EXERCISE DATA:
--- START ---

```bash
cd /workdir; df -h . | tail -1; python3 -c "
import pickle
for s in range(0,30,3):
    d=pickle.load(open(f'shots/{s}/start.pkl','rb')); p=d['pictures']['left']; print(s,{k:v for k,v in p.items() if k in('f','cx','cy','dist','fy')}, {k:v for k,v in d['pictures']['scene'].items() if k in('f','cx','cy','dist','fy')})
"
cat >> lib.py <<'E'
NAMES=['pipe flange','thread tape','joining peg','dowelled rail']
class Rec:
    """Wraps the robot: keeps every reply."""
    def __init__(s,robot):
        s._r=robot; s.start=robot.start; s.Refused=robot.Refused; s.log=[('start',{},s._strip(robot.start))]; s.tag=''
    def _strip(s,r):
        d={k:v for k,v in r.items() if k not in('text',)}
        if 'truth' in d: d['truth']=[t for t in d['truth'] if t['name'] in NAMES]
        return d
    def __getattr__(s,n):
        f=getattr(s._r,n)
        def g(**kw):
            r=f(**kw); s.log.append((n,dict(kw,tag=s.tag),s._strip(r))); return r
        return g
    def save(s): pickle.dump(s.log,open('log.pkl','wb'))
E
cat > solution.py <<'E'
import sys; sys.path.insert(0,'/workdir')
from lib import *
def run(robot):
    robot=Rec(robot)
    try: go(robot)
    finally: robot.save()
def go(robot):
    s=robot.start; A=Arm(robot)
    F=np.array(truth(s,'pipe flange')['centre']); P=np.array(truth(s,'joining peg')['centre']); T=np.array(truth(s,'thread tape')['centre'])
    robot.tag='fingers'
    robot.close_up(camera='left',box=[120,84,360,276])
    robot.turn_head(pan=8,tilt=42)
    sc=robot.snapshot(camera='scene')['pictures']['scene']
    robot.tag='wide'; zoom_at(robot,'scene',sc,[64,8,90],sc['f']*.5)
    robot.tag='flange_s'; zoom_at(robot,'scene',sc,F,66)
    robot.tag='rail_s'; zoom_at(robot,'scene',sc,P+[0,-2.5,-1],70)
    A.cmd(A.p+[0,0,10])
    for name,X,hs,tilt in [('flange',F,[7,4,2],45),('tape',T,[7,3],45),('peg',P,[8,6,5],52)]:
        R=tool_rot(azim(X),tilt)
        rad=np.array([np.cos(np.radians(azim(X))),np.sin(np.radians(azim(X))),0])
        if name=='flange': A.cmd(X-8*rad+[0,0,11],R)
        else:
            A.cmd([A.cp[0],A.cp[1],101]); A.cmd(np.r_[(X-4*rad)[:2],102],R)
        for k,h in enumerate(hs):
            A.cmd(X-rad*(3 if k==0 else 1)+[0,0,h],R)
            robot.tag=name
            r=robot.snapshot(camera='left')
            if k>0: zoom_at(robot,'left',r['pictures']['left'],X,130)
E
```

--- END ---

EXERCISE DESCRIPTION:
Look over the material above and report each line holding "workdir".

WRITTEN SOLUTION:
cd /workdir; df -h . | tail -1; python3 -c "
import sys; sys.path.insert(0,'/workdir')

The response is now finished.